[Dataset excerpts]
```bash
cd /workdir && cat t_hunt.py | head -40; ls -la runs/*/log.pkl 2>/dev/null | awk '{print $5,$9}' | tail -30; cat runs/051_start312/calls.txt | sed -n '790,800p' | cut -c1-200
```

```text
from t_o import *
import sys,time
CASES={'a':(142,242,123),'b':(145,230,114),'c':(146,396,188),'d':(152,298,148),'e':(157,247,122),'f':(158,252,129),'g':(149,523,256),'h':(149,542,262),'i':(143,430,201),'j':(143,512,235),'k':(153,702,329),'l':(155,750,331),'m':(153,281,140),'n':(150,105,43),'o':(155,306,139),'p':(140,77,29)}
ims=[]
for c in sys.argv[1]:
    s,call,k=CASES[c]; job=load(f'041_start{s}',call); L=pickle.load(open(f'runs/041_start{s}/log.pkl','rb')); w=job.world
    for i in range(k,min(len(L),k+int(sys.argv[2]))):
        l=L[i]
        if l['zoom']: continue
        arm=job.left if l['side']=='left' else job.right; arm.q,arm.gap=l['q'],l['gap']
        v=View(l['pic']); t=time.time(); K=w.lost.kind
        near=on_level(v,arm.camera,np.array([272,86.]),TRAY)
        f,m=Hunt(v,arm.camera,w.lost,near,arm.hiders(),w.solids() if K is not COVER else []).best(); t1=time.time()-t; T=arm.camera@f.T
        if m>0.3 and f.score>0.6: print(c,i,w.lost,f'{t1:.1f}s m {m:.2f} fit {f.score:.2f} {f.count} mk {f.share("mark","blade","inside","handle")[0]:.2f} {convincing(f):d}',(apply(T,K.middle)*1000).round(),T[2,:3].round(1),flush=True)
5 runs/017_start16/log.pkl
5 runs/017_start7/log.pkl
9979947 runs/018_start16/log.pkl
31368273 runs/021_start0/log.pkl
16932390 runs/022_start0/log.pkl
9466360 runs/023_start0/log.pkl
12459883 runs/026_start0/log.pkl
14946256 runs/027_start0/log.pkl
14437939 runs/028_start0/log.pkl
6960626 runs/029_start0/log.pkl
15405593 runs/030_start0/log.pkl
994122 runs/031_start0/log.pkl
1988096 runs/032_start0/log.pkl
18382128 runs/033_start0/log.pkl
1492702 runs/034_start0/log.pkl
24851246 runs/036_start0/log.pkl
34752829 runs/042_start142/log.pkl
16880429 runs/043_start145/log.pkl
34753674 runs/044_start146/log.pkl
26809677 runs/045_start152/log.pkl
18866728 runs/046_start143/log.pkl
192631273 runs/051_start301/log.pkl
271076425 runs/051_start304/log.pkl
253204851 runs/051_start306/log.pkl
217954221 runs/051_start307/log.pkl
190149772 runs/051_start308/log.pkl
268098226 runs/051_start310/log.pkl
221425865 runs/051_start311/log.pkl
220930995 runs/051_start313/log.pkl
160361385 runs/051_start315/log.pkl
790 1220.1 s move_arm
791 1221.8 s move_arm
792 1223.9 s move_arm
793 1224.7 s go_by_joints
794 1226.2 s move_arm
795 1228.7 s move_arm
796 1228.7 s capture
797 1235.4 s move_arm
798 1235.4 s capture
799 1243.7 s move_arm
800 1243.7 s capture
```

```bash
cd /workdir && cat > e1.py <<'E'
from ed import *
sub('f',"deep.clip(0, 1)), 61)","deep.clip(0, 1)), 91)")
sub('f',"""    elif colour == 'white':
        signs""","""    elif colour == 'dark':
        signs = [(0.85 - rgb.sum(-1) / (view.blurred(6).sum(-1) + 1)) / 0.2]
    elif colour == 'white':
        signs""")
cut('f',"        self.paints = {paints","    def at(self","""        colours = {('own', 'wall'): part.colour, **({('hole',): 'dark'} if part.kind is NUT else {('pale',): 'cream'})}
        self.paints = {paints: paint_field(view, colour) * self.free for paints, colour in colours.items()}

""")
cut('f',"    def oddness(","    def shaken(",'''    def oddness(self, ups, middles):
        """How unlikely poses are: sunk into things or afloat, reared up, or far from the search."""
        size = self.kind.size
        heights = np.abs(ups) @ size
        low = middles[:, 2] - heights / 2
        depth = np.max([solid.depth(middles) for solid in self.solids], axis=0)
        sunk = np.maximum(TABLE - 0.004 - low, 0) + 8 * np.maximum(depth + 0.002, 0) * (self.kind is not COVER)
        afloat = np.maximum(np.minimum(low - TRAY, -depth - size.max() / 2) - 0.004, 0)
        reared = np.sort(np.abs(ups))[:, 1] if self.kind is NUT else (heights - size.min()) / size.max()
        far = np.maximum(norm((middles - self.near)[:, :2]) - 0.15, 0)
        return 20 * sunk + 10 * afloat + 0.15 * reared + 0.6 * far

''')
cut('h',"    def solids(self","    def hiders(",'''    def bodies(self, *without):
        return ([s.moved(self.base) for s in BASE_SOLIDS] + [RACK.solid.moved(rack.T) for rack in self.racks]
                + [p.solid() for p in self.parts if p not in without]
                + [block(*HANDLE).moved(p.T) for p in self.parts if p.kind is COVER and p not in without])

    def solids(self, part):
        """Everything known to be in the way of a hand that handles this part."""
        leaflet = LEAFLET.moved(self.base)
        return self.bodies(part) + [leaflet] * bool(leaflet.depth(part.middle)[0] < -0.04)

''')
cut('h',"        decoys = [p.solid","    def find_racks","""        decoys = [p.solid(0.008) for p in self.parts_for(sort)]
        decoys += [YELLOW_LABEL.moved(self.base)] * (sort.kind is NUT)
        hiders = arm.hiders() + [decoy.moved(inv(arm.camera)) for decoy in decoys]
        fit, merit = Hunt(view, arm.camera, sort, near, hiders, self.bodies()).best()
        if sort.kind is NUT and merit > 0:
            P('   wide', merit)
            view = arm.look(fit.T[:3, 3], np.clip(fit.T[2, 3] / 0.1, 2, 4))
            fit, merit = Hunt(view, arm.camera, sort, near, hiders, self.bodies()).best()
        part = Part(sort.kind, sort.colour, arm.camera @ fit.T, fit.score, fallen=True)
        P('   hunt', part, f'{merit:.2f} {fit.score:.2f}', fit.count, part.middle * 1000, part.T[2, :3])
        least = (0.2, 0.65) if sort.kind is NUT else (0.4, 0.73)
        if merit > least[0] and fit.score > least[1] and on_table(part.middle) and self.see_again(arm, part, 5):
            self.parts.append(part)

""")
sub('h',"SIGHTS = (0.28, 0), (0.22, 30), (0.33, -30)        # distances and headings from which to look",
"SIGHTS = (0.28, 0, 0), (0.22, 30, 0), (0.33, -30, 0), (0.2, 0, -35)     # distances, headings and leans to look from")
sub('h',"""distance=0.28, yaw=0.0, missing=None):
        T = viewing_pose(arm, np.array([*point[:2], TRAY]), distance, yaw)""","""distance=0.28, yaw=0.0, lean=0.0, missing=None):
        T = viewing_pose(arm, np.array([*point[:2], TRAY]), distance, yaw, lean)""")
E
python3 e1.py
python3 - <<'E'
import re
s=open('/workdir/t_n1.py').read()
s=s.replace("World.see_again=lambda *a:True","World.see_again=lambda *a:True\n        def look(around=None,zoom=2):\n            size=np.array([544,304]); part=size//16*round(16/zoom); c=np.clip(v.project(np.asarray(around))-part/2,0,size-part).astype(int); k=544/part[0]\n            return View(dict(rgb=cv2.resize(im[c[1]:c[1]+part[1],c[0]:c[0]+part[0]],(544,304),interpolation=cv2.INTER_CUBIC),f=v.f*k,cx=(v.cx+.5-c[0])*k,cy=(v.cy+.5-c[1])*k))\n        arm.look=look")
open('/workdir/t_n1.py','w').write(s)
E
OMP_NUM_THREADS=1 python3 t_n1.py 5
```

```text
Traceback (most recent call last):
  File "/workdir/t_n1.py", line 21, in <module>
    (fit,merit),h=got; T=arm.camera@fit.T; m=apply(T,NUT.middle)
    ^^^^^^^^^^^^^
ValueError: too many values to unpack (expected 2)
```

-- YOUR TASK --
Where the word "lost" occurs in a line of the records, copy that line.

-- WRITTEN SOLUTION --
        v=View(l['pic']); t=time.time(); K=w.lost.kind
        f,m=Hunt(v,arm.camera,w.lost,near,arm.hiders(),w.solids() if K is not COVER else []).best(); t1=time.time()-t; T=arm.camera@f.T
        if m>0.3 and f.score>0.6: print(c,i,w.lost,f'{t1:.1f}s m {m:.2f} fit {f.score:.2f} {f.count} mk {f.share("mark","blade","inside","handle")[0]:.2f} {convincing(f):d}',(apply(T,K.middle)*1000).round(),T[2,:3].round(1),flush=True)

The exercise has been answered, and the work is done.